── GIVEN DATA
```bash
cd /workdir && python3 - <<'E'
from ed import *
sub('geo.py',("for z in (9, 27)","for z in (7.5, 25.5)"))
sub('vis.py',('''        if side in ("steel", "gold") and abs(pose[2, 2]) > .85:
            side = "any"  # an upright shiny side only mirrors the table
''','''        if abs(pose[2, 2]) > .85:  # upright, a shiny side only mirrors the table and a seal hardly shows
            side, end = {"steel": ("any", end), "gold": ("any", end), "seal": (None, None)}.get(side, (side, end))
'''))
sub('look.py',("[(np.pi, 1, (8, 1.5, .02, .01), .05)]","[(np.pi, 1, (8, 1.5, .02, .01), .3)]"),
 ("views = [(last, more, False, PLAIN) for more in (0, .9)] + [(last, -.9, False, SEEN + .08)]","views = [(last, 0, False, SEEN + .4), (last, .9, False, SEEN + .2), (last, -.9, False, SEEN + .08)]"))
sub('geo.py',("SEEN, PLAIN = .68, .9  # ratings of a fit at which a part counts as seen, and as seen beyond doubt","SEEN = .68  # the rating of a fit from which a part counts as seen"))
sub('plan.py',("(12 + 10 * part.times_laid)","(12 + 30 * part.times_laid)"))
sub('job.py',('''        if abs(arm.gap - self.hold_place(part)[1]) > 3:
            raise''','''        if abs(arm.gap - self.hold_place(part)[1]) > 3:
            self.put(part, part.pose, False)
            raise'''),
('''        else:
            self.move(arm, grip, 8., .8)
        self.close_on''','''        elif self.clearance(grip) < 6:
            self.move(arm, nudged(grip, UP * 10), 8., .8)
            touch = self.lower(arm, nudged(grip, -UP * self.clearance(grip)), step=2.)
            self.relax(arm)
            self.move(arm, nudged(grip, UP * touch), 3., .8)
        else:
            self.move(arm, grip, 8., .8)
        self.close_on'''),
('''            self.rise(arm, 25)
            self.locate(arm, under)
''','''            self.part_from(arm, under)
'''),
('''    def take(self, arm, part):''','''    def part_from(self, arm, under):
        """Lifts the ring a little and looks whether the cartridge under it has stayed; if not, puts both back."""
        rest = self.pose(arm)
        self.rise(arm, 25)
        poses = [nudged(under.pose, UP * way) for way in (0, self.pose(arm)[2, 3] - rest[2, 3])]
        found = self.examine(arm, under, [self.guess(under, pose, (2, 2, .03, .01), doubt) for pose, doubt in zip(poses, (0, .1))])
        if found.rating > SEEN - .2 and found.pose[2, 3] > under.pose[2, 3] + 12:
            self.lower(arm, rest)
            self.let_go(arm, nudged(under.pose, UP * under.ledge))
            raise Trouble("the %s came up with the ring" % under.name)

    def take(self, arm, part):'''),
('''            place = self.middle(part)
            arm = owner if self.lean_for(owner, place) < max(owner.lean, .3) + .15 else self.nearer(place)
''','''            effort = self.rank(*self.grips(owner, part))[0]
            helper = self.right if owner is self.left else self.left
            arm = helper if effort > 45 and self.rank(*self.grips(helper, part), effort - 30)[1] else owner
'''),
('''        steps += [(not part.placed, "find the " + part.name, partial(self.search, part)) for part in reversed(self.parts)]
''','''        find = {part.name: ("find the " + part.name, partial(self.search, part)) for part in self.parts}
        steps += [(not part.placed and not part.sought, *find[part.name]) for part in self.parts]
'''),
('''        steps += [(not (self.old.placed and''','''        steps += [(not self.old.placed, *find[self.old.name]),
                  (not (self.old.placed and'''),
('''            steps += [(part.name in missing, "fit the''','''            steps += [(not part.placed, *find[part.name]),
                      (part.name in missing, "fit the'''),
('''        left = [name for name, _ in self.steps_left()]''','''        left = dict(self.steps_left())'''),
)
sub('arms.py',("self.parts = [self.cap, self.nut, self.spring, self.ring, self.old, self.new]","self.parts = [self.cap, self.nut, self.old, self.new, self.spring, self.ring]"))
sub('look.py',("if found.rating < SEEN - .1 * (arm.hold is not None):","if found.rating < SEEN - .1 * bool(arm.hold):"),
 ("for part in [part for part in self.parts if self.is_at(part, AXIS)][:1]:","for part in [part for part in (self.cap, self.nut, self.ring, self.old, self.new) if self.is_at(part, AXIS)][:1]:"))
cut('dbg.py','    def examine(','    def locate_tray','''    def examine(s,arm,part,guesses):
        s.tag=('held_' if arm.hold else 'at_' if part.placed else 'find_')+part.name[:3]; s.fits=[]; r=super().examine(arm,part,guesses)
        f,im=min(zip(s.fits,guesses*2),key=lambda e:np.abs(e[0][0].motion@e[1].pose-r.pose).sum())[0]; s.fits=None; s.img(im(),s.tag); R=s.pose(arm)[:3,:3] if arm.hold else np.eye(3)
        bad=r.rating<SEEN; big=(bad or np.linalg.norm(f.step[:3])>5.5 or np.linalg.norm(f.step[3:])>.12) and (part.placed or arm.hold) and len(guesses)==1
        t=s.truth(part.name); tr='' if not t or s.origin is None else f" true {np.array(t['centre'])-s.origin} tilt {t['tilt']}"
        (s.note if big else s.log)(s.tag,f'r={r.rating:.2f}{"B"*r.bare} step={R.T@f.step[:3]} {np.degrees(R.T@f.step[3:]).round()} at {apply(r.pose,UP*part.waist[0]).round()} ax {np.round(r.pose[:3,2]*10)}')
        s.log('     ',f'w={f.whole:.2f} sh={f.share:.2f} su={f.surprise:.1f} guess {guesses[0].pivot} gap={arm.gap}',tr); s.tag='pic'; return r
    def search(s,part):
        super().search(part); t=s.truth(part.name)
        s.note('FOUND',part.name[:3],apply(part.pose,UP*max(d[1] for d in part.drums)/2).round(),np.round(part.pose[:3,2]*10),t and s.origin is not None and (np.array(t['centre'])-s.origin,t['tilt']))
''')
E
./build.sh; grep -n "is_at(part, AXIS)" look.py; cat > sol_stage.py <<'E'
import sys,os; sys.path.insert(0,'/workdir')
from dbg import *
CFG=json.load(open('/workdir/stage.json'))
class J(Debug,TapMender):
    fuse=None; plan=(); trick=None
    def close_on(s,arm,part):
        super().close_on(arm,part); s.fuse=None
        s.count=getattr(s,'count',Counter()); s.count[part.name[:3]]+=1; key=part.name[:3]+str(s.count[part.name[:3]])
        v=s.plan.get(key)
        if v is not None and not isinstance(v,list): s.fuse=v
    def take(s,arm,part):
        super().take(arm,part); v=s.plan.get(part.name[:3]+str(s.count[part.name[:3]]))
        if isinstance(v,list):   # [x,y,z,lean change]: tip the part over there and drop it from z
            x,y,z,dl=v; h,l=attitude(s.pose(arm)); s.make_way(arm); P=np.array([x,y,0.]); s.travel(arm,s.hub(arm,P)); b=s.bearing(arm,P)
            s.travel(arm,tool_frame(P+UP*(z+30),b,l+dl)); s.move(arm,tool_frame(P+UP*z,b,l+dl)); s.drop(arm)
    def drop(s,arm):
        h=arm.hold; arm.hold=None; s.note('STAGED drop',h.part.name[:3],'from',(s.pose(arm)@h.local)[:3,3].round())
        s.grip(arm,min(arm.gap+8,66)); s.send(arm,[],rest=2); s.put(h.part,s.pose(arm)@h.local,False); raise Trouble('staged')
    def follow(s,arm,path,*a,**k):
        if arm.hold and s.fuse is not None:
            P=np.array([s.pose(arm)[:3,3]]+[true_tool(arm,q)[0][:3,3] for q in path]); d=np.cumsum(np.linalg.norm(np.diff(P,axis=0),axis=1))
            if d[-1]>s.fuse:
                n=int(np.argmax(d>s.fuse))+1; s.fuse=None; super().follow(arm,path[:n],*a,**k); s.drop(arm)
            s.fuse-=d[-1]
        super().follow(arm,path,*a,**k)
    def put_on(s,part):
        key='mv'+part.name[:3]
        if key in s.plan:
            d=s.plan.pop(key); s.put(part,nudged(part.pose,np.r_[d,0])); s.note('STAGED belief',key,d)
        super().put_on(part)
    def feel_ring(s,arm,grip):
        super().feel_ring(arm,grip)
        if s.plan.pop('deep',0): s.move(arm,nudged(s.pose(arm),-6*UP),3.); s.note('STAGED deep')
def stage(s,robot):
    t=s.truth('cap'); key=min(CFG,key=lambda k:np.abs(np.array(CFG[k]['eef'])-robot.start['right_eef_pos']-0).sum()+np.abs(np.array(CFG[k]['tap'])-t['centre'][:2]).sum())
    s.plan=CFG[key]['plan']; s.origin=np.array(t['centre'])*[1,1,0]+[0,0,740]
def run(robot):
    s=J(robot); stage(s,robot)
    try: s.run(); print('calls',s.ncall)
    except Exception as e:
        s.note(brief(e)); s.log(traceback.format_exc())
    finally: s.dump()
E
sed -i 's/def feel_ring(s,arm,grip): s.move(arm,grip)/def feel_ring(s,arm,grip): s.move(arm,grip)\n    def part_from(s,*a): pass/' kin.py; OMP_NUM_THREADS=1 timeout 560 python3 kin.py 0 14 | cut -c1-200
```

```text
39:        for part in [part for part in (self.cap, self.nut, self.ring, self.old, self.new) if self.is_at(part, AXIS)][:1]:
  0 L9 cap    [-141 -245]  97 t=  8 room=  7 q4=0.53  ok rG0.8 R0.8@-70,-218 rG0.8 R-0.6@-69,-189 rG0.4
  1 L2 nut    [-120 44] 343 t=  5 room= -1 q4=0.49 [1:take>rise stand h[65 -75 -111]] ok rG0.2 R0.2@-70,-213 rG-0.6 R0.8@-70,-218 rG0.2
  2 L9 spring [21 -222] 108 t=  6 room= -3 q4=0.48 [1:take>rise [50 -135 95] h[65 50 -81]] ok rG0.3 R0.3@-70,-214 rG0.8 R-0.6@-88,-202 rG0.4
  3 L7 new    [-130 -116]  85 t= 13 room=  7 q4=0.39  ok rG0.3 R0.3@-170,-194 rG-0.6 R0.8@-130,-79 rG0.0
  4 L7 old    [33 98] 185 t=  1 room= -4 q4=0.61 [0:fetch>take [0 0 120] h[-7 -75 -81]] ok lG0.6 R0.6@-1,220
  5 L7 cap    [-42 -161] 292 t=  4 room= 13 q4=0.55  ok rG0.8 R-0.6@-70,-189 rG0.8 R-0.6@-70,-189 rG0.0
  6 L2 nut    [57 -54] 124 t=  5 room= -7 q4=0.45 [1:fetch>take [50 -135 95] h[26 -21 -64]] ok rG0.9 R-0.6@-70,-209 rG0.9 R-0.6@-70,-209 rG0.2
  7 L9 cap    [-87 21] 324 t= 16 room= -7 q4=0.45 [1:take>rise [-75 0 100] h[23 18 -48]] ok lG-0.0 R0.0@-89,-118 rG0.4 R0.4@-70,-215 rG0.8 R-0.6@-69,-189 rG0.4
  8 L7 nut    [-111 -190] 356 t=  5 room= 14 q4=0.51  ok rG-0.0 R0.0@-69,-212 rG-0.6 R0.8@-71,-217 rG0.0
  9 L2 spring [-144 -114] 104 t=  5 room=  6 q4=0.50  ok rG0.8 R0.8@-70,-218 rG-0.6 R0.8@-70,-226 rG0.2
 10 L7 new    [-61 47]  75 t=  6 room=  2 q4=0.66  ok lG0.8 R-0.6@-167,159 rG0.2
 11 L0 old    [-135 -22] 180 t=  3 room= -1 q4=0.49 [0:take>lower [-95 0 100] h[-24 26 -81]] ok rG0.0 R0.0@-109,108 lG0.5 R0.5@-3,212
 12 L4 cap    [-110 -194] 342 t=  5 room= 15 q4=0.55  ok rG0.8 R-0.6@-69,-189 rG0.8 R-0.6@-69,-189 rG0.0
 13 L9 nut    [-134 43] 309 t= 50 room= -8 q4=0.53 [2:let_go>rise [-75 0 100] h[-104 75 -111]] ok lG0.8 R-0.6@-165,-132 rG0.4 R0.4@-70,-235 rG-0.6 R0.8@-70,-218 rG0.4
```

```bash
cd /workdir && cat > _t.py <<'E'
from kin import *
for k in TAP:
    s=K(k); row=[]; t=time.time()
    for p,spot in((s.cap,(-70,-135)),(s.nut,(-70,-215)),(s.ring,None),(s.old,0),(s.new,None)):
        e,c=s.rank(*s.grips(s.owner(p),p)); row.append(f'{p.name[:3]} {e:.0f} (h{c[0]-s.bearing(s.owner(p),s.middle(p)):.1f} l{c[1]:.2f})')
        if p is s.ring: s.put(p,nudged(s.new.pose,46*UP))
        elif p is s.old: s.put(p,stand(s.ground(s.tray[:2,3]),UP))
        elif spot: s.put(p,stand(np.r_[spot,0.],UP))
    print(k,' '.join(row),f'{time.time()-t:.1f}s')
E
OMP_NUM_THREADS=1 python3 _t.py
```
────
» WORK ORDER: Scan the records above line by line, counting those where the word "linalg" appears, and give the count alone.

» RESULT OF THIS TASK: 2